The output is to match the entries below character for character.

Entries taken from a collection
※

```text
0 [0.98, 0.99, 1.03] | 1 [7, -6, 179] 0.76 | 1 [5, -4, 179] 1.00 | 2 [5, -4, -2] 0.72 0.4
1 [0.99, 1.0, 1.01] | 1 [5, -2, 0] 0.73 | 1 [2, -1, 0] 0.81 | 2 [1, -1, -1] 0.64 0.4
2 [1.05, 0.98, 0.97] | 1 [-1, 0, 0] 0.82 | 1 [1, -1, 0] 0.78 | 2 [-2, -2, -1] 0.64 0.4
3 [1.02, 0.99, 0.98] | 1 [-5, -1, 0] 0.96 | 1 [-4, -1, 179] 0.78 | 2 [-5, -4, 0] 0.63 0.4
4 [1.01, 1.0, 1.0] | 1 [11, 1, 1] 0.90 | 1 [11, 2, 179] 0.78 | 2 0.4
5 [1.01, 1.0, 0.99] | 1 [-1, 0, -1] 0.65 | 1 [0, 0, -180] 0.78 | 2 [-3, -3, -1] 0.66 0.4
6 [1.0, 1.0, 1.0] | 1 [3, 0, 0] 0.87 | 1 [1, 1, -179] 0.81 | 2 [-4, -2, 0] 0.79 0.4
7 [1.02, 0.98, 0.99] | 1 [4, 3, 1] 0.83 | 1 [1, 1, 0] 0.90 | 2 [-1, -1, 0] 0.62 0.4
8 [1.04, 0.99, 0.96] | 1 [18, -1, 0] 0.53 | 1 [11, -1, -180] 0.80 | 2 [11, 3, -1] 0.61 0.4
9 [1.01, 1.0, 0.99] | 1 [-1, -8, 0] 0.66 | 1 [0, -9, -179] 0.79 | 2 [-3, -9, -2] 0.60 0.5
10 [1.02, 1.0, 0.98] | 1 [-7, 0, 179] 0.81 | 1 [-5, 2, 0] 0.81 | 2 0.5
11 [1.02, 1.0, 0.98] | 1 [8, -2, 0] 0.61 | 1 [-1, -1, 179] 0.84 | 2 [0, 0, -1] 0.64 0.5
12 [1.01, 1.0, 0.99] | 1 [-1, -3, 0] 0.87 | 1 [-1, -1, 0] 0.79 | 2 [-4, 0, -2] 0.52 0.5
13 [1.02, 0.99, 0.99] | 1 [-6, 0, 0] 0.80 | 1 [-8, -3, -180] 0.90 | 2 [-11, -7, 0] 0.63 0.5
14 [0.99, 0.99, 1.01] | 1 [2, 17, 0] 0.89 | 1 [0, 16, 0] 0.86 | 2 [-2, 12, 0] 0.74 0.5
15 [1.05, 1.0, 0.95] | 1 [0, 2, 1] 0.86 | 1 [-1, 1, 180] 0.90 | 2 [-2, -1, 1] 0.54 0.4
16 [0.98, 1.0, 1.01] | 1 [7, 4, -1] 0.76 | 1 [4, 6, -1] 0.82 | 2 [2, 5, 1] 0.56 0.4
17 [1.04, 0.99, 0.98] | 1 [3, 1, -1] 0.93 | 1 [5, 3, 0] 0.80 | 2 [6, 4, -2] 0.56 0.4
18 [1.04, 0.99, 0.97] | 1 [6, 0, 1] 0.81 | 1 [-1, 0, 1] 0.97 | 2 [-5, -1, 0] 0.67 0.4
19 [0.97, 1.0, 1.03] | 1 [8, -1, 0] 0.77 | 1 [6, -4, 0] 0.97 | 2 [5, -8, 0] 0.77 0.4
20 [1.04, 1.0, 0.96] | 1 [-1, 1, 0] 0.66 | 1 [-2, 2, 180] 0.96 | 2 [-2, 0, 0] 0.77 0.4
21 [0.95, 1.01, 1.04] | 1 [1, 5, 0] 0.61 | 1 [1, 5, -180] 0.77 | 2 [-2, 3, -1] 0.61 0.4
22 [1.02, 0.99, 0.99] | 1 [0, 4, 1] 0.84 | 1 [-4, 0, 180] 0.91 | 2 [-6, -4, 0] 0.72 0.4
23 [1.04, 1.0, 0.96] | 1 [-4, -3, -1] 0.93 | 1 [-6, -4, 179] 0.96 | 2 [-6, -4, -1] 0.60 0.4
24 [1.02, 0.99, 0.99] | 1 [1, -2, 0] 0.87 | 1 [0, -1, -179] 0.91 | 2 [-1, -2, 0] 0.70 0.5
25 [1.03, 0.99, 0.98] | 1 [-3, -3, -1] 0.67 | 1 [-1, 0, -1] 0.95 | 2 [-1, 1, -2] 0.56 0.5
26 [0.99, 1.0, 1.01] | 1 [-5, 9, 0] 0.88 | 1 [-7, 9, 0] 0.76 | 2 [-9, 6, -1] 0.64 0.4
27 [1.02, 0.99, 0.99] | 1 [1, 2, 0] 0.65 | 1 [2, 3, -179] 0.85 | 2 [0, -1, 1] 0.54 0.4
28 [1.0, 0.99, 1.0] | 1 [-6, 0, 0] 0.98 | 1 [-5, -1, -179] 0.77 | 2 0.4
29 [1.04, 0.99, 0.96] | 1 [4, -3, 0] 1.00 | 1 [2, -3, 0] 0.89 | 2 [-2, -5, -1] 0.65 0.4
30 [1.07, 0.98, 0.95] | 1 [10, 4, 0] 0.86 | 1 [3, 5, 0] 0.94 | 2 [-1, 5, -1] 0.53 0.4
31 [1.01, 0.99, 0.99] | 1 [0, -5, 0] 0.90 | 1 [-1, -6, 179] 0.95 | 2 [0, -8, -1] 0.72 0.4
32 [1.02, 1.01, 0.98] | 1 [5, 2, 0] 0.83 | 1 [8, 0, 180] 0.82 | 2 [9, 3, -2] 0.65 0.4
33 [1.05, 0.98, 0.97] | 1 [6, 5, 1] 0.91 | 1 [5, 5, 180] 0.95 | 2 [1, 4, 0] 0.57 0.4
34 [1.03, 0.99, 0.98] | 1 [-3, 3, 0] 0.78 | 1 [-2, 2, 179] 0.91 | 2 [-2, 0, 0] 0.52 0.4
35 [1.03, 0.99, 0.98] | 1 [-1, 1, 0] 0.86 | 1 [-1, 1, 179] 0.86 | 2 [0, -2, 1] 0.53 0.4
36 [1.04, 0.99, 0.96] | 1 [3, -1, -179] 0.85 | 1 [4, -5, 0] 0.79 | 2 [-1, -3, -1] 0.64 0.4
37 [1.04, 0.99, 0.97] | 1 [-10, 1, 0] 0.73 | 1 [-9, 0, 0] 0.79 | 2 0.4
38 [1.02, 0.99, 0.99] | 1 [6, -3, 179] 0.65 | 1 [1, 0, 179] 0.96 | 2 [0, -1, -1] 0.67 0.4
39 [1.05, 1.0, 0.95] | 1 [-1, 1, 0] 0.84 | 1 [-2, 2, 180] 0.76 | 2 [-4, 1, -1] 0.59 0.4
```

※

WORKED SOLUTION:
```text
0 [0.98, 0.99, 1.03] | 1 [7, -6, 179] 0.76 | 1 [5, -4, 179] 1.00 | 2 [5, -4, -2] 0.72 0.4
1 [0.99, 1.0, 1.01] | 1 [5, -2, 0] 0.73 | 1 [2, -1, 0] 0.81 | 2 [1, -1, -1] 0.64 0.4
2 [1.05, 0.98, 0.97] | 1 [-1, 0, 0] 0.82 | 1 [1, -1, 0] 0.78 | 2 [-2, -2, -1] 0.64 0.4
3 [1.02, 0.99, 0.98] | 1 [-5, -1, 0] 0.96 | 1 [-4, -1, 179] 0.78 | 2 [-5, -4, 0] 0.63 0.4
4 [1.01, 1.0, 1.0] | 1 [11, 1, 1] 0.90 | 1 [11, 2, 179] 0.78 | 2 0.4
5 [1.01, 1.0, 0.99] | 1 [-1, 0, -1] 0.65 | 1 [0, 0, -180] 0.78 | 2 [-3, -3, -1] 0.66 0.4
6 [1.0, 1.0, 1.0] | 1 [3, 0, 0] 0.87 | 1 [1, 1, -179] 0.81 | 2 [-4, -2, 0] 0.79 0.4
7 [1.02, 0.98, 0.99] | 1 [4, 3, 1] 0.83 | 1 [1, 1, 0] 0.90 | 2 [-1, -1, 0] 0.62 0.4
8 [1.04, 0.99, 0.96] | 1 [18, -1, 0] 0.53 | 1 [11, -1, -180] 0.80 | 2 [11, 3, -1] 0.61 0.4
9 [1.01, 1.0, 0.99] | 1 [-1, -8, 0] 0.66 | 1 [0, -9, -179] 0.79 | 2 [-3, -9, -2] 0.60 0.5
10 [1.02, 1.0, 0.98] | 1 [-7, 0, 179] 0.81 | 1 [-5, 2, 0] 0.81 | 2 0.5
11 [1.02, 1.0, 0.98] | 1 [8, -2, 0] 0.61 | 1 [-1, -1, 179] 0.84 | 2 [0, 0, -1] 0.64 0.5
12 [1.01, 1.0, 0.99] | 1 [-1, -3, 0] 0.87 | 1 [-1, -1, 0] 0.79 | 2 [-4, 0, -2] 0.52 0.5
13 [1.02, 0.99, 0.99] | 1 [-6, 0, 0] 0.80 | 1 [-8, -3, -180] 0.90 | 2 [-11, -7, 0] 0.63 0.5
14 [0.99, 0.99, 1.01] | 1 [2, 17, 0] 0.89 | 1 [0, 16, 0] 0.86 | 2 [-2, 12, 0] 0.74 0.5
15 [1.05, 1.0, 0.95] | 1 [0, 2, 1] 0.86 | 1 [-1, 1, 180] 0.90 | 2 [-2, -1, 1] 0.54 0.4
16 [0.98, 1.0, 1.01] | 1 [7, 4, -1] 0.76 | 1 [4, 6, -1] 0.82 | 2 [2, 5, 1] 0.56 0.4
17 [1.04, 0.99, 0.98] | 1 [3, 1, -1] 0.93 | 1 [5, 3, 0] 0.80 | 2 [6, 4, -2] 0.56 0.4
18 [1.04, 0.99, 0.97] | 1 [6, 0, 1] 0.81 | 1 [-1, 0, 1] 0.97 | 2 [-5, -1, 0] 0.67 0.4
19 [0.97, 1.0, 1.03] | 1 [8, -1, 0] 0.77 | 1 [6, -4, 0] 0.97 | 2 [5, -8, 0] 0.77 0.4
20 [1.04, 1.0, 0.96] | 1 [-1, 1, 0] 0.66 | 1 [-2, 2, 180] 0.96 | 2 [-2, 0, 0] 0.77 0.4
21 [0.95, 1.01, 1.04] | 1 [1, 5, 0] 0.61 | 1 [1, 5, -180] 0.77 | 2 [-2, 3, -1] 0.61 0.4
22 [1.02, 0.99, 0.99] | 1 [0, 4, 1] 0.84 | 1 [-4, 0, 180] 0.91 | 2 [-6, -4, 0] 0.72 0.4
23 [1.04, 1.0, 0.96] | 1 [-4, -3, -1] 0.93 | 1 [-6, -4, 179] 0.96 | 2 [-6, -4, -1] 0.60 0.4
24 [1.02, 0.99, 0.99] | 1 [1, -2, 0] 0.87 | 1 [0, -1, -179] 0.91 | 2 [-1, -2, 0] 0.70 0.5
25 [1.03, 0.99, 0.98] | 1 [-3, -3, -1] 0.67 | 1 [-1, 0, -1] 0.95 | 2 [-1, 1, -2] 0.56 0.5
26 [0.99, 1.0, 1.01] | 1 [-5, 9, 0] 0.88 | 1 [-7, 9, 0] 0.76 | 2 [-9, 6, -1] 0.64 0.4
27 [1.02, 0.99, 0.99] | 1 [1, 2, 0] 0.65 | 1 [2, 3, -179] 0.85 | 2 [0, -1, 1] 0.54 0.4
28 [1.0, 0.99, 1.0] | 1 [-6, 0, 0] 0.98 | 1 [-5, -1, -179] 0.77 | 2 0.4
29 [1.04, 0.99, 0.96] | 1 [4, -3, 0] 1.00 | 1 [2, -3, 0] 0.89 | 2 [-2, -5, -1] 0.65 0.4
30 [1.07, 0.98, 0.95] | 1 [10, 4, 0] 0.86 | 1 [3, 5, 0] 0.94 | 2 [-1, 5, -1] 0.53 0.4
31 [1.01, 0.99, 0.99] | 1 [0, -5, 0] 0.90 | 1 [-1, -6, 179] 0.95 | 2 [0, -8, -1] 0.72 0.4
32 [1.02, 1.01, 0.98] | 1 [5, 2, 0] 0.83 | 1 [8, 0, 180] 0.82 | 2 [9, 3, -2] 0.65 0.4
33 [1.05, 0.98, 0.97] | 1 [6, 5, 1] 0.91 | 1 [5, 5, 180] 0.95 | 2 [1, 4, 0] 0.57 0.4
34 [1.03, 0.99, 0.98] | 1 [-3, 3, 0] 0.78 | 1 [-2, 2, 179] 0.91 | 2 [-2, 0, 0] 0.52 0.4
35 [1.03, 0.99, 0.98] | 1 [-1, 1, 0] 0.86 | 1 [-1, 1, 179] 0.86 | 2 [0, -2, 1] 0.53 0.4
36 [1.04, 0.99, 0.96] | 1 [3, -1, -179] 0.85 | 1 [4, -5, 0] 0.79 | 2 [-1, -3, -1] 0.64 0.4
37 [1.04, 0.99, 0.97] | 1 [-10, 1, 0] 0.73 | 1 [-9, 0, 0] 0.79 | 2 0.4
38 [1.02, 0.99, 0.99] | 1 [6, -3, 179] 0.65 | 1 [1, 0, 179] 0.96 | 2 [0, -1, -1] 0.67 0.4
39 [1.05, 1.0, 0.95] | 1 [-1, 1, 0] 0.84 | 1 [-2, 2, 180] 0.76 | 2 [-4, 1, -1] 0.59 0.4
```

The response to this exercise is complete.